Pensa-se que se aplica a alínea e) porque a alínea b) é para situações de
fraude à lei portuguesa, ou seja, o agente vai para o estrangeiro
propositadamente para cometer um crime que não é lá punido, mas é punido
em Portugal.

 Discute-se agora um caso em que a senhora A quer abortar mas está na 15ª semana
de gestação. Em Portugal já não pode interromper a gravidez pois os
estabelecimentos de saúde já não a realizam neste caso. Então vai ao estrangeiro
para a realizar livremente. Neste caso o artigo 5º/1 e) não permite assegurar a
jurisdição dos tribunais portugueses pois o crime não é punido no lugar onde foi
praticado. Contudo quando chegamos a alínea b) para verificar a sua eventual
aplicabilidade temos um problema, quanto à nacionalidade do feto, pois não
podemos considerá-lo como português.
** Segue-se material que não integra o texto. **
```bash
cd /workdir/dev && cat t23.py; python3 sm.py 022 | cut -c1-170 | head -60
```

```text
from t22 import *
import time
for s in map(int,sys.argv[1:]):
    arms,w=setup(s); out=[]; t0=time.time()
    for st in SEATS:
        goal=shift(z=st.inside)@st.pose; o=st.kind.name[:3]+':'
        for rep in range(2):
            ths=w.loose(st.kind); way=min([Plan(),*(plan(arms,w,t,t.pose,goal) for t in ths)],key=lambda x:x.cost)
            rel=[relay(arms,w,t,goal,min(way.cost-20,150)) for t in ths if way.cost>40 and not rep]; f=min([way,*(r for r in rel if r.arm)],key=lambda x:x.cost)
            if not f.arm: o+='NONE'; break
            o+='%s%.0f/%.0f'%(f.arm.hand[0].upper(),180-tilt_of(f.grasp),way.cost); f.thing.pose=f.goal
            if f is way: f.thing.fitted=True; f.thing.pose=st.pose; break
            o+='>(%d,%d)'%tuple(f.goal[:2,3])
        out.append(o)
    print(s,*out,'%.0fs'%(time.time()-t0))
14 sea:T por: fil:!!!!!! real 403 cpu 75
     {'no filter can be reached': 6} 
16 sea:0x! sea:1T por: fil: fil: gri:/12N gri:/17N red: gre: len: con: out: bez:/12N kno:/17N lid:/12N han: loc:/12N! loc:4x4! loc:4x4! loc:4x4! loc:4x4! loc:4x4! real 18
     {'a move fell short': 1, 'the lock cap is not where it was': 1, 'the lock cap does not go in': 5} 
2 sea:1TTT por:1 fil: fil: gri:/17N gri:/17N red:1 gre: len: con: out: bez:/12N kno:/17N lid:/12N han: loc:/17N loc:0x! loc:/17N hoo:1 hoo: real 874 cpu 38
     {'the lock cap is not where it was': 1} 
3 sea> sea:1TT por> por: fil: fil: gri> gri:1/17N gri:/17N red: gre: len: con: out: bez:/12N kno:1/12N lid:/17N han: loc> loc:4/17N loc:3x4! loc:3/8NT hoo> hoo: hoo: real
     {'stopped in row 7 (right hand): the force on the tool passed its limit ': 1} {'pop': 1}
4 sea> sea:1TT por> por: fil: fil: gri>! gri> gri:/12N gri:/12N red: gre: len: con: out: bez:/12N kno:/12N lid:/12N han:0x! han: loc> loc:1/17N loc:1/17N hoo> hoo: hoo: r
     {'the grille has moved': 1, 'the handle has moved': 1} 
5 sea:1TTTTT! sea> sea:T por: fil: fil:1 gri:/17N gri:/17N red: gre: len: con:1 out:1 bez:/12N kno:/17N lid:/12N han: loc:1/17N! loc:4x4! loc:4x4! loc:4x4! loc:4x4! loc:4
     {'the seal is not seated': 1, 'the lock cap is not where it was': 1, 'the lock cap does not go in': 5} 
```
Assim se aplicarmos esta alínea estamos a
fazer uma analogia proibida pois esta alínea exige que este facto seja praticado
contra portugueses, e o feto não tem nacionalidade nenhuma.

Prescrição de crimes
A prescrição significa que pelo decurso do prazo deixa de ser possível perseguir
criminalmente um dado caso, sendo que há limites ao poder punitivo do estado, que só
pode perseguir criminalmente nos limites do artigo 118º CP. Assim é por exigências de
segurança jurídica, limitação do poder punitivo do estado, e de prevenção geral e
necessidade de pena. Ora se passou muito tempo da prática do facto, a sociedade já
está apaziguada, e deste modo já não faz nenhum sentido perseguir criminalmente
alguém. As dificuldades probatórias apontam para que não se julgue estes casos.